– Я не знаю вас, – быстро ответил он.
– Наглая ложь! – не унимался Броун. – Я вас где-то встречал, но сейчас не могу припомнить где. Быть может, это было в Китае?.. Меня зовут Броун… Уэллингтон Броун.
– Да… быть может, это было и в Китае, – сказал незнакомец.
Тон его голоса вдруг сделался необычайно ласковым. Он дружески взял Броуна под руку и, сойдя с аллеи, повел его по зеленой лужайке.
Влюбленная парочка, сидевшая на скамейке неподалеку, слышала, как Броун с жаром сказал:
– Я никому не позволю думать, что я был его приказчиком или служащим! Я был ровней ему – соучастником в деле!..
В тот же час другой человек, также заинтересованный судьбою Трэнсмира, готовился к дальнему путешествию.
Вальтерс нанялся лакеем на пароход, готовившийся отплыть в Южную Америку.
Он с радостью думал об отъезде и считал минуты, оставшиеся до отхода парохода.
У Вальтерса были довольно большие сбережения, и он мечтал начать в новой стране новую жизнь.
Багаж его был уже на пароходе, он же сам решил отправиться на пристань с наступлением темноты.
Он пошел пешком, стараясь держаться более людных улиц. Еще месяц тому назад он не решился бы идти по этим улицам, теперь же дело было уже забыто: даже самые ходкие газеты не посвящали ему больше ни одной строчки.
Вальтерс незамеченным дошел до гавани и стал подниматься по лестнице на палубу парохода.
– Явитесь к старшему лакею! – сказал ему дежурный служащий.
Вальтерс прошел к конторе старшего лакея, где уже выстроилась длинная очередь младших служащих.
Вальтерс не очень огорчился бы, если бы ему пришлось прождать весь вечер, до самого отхода парохода. Однако очередь двигалась быстро, и он вскоре очутился в маленькой конторе.

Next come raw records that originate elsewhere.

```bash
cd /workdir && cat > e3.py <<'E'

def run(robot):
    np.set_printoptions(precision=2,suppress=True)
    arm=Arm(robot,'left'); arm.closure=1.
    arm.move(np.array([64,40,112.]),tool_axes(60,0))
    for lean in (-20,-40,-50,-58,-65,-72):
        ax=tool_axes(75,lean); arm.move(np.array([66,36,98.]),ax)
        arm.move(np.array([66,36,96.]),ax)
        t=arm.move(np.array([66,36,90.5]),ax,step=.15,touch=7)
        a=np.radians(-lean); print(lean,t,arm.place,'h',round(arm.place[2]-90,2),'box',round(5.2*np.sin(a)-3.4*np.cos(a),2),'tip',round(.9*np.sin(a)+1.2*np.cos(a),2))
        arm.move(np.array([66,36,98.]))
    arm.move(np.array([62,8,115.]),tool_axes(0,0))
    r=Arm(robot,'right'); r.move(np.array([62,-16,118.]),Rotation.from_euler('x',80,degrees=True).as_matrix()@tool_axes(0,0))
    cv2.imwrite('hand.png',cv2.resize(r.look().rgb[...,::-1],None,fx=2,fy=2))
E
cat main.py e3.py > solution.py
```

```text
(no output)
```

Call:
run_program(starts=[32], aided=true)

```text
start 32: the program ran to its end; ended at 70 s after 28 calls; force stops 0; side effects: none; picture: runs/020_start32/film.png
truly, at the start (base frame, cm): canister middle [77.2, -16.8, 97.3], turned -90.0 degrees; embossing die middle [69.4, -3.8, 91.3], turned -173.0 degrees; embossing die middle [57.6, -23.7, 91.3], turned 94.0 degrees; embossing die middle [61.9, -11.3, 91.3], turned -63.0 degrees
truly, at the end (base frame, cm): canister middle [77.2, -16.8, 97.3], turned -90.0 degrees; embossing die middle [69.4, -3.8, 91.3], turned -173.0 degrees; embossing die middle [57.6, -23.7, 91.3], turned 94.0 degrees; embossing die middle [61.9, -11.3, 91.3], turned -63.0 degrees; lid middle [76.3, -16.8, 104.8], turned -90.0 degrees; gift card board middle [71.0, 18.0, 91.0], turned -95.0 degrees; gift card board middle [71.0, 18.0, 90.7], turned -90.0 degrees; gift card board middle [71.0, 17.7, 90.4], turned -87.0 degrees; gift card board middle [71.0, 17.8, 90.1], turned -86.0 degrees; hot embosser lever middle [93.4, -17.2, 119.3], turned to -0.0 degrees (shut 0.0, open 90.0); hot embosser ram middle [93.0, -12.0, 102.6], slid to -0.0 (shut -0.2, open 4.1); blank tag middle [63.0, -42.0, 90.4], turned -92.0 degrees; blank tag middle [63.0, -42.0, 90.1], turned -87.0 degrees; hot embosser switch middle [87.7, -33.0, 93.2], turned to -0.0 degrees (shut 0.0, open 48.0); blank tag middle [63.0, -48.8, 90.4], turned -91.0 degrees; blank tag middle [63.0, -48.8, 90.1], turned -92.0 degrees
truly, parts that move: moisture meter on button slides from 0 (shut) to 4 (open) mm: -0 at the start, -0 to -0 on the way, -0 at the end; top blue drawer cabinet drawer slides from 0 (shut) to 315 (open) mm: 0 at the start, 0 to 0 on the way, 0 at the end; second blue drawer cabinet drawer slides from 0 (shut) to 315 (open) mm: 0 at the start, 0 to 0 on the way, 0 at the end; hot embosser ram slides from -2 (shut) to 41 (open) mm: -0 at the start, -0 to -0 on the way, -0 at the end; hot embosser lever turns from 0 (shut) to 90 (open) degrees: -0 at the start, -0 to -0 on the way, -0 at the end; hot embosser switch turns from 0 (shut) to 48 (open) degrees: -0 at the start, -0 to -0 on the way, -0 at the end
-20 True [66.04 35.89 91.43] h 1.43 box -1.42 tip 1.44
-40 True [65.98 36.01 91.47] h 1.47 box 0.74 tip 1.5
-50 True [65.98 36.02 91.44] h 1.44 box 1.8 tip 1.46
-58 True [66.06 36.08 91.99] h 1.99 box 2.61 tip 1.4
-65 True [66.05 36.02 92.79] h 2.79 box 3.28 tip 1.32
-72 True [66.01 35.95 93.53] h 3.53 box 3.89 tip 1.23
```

– Честь имею явиться, сэр, – произнес он. – Джон Вилльямс, лакей…
И вдруг остановился: за дальним концом стола сидел инспектор Карвер.
Первым движением Вальтерса было броситься бежать. Но около двери уже стоял полицейский.
– Вы можете арестовать меня, господин Карвер, – воскликнул Вальтерс, когда полицейский надел ему на руки наручники. – Но я не виновен в убийстве Трэнсмира…
– Мне нравится ваше спокойствие и самоуверенность, – промолвил Карвер.
Сыщик сделал знак двум полицейским, и они повели Вальтерса на пристань.
Тэб, поджидавший внизу, подошел к Карверу.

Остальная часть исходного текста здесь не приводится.